I suppose we’ll see, won’t we?
24
If it sounds like a date, looks like a date and plays out like a date, then it’s a date, right? That’s what I’m telling myself, to keep myself in the right frame of mind, to psych myself up to ask Jordan out.
I’m caked in makeup, I’m wearing an incredibly complicated bra that is doing so much I feel like I should be paying it a salary, and I must have spent forty-five minutes with my straighteners, pulling and twisting my long blonde locks to make curls – curls that will surely drop within the hour, but they’ll be there when I ask him out at least. Hopefully that’s enough.
Apparently it could snow (but I am trying to look sexy) so I’ve teamed my black mini dress with my over-the-knee boots. I can throw on my big coat, to head out, but so long as I look fire when I ask then maybe, just maybe, he might say yes. Failing that, if I’m not quite as sizzling as I’m aiming for, then hopefully going out with me will be mildly more entertaining than sitting in a room alone, so he still might say yes.
I strike a pose, leaning on the wall slightly, popping my hip just a little, and then knock the adjoining door.
Unless… oh God. What if he already has plans? What if he’s already got a date booked in? He had what I can only describe as groupies fawning all over him after his speech. I wouldn’t be surprised if he had a date – I’d be surprised if he had only one date. Shit.

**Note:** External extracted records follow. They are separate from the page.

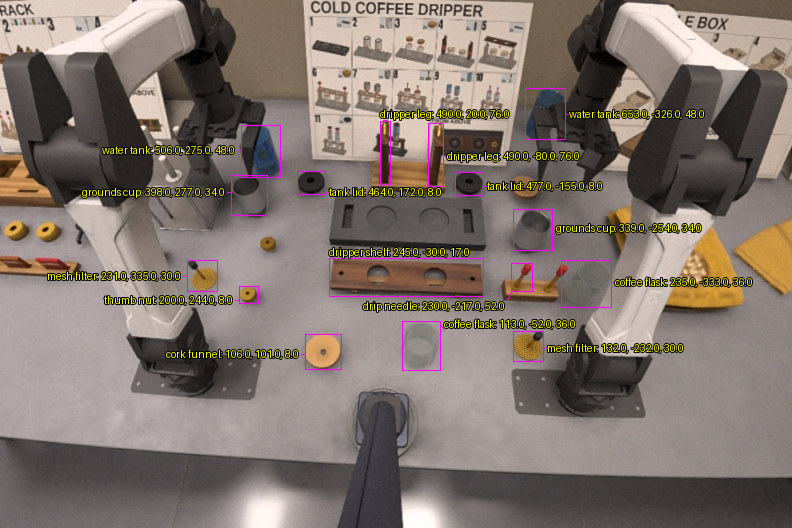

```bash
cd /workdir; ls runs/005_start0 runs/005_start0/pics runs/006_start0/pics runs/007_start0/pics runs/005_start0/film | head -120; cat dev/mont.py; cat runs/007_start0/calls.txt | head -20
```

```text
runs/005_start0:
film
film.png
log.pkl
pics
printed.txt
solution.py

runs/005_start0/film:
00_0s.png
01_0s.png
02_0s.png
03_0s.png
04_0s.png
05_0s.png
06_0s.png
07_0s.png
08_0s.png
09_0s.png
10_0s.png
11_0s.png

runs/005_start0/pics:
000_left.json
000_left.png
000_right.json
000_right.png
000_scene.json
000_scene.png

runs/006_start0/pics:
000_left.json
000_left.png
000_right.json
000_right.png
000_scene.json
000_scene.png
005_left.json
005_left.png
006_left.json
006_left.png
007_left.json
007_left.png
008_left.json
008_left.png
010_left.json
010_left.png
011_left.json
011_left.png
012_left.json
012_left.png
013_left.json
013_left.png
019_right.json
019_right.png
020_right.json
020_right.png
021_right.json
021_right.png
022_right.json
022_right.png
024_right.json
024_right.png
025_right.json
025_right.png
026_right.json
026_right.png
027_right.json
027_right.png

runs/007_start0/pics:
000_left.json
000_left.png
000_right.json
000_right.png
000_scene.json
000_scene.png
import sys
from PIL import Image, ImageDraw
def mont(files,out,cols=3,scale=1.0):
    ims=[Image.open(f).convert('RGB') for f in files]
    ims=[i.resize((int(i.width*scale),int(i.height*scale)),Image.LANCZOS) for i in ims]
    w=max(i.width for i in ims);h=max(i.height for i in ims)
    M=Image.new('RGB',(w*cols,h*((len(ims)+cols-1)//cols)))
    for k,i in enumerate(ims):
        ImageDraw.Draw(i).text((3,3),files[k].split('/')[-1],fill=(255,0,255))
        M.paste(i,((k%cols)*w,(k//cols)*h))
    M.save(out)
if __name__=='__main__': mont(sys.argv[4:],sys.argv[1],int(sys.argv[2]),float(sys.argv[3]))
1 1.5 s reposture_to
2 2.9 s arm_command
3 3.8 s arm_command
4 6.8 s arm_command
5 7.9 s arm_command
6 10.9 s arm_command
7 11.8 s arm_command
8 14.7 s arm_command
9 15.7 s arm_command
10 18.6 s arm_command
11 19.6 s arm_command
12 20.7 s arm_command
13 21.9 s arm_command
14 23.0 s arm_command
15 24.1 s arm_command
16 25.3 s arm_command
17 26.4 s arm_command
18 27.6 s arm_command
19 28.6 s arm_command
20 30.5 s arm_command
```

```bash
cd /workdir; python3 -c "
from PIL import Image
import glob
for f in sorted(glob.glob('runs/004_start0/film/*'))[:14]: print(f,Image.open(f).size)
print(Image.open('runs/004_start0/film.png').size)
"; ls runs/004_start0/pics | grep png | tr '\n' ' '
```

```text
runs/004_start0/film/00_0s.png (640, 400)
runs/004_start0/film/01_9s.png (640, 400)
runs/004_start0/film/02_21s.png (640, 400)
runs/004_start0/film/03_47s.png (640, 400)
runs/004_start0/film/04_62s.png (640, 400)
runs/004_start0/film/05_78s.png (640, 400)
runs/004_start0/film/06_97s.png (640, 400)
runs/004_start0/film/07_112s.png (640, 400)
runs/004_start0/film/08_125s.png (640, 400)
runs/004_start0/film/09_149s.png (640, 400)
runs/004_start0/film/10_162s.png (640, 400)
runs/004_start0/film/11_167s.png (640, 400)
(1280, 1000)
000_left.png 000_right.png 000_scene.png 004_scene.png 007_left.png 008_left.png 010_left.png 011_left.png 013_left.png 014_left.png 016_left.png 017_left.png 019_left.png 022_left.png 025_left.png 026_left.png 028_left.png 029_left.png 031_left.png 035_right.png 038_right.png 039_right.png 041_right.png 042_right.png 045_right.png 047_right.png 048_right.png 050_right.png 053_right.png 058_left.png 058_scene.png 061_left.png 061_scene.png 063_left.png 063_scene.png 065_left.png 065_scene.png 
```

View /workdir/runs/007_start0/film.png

Too late now. I’ve already knocked. And now I’m staring at the door, wondering whether to panic about the fact he probably already has a date, or that I don’t think I know how to flirt any more. The only thing I got from Paige was that I should bite him.
I can hear movement behind the door so there’s no time to strategise (I’m probably not going to bite him though) and then it opens, Jordan appears, and his eyes widen.
‘Wow,’ he blurts. ‘Look at you.’
My brain goes blank, my mouth goes dry, I can’t move a muscle. I wasn’t expecting a reaction from him and it has completely disarmed me. I’m sure no time has passed at all, but it feels like I’m frozen. What do I do? What do I say? How am I fucking this up already?
Suddenly it occurs to me, Jordan’s speech from earlier, about knowing your worth. If I tell myself that I’m a £6 bottle of water, then maybe I can convince him of that too. I can do this.
‘This old thing?’ I joke.
I try to keep my tone light, easy-breezy. I want to seem casual but with an undertone of desire. He needs to know I want to spend the evening with him, if I want him to say yes.
‘Are you going somewhere nice?’ he asks.
‘I thought it might be nice to go out for dinner, see the city,’ I tell him. ‘I wondered if you had any recommendations for me?’
‘I can think of a few places,’ he replies, leaning on the doorframe, matching my body language. ‘It depends what you fancy…’
What I fancy is him, but I probably shouldn’t say that, should I? Unless it will help…
‘What I fancy is you coming with me,’ I tell him.
And there it is, I’ve said it. I was bold and flirty and not myself, but the genie is out of the bottle now. Now I need to see what he says.
He raises an eyebrow, like he wasn’t expecting me to say that (neither was I) but then he grins, letting me know it’s not an unpleasant surprise.
‘I’ll get ready right now, give me fifteen minutes,’ he replies.
There’s a spring in his step as he dashes into his room to get ready.
Most surprisingly of all, he leaves the adjoining door open. Shit, it’s working, I’ve got his guard down. It does cross my mind that now could be the perfect time to slink in there, swap the contract (it’s in my handbag, it would only take me a second or two to grab it) but the adjoining door is in the main entrance way to our rooms, meaning you can’t really see into the main part of the rooms from it, so I can’t tell if he’s in the bedroom or the bathroom. If he were in the bathroom then maybe, just maybe I could have time to get in there and do it. But if he’s in the bedroom, and I casually stroll in while he’s changing, what would I say? Or worse, say he walked out of the bathroom and caught me in the act – how would I explain myself?
I know it’s going to sound crazy, because I’ve been trying so hard to get this door open, to get in there and shoot my shot but… well, if I mess this up, if he catches me, then our date won’t happen, will it? And I know I’m here for work, not to hang out with Jordan, but I like him, he intrigues me, and if I think with my heart instead of my head, the thing I want the most right now is to go to dinner with him.
Don’t look at me like that. The plan was always going to be to try to switch the contracts after we had dinner, so I’m sticking with that, playing it safe. No point messing things up now, by getting ahead of myself.
Soon enough he reappears, dressed up, hair styled and smelling sensational. I don’t know what aftershave he’s wearing, but diffuse it into my room.
‘Ready?’ he asks me.
I think so…
‘Ready,’ I reply. ‘So, where are you taking me?’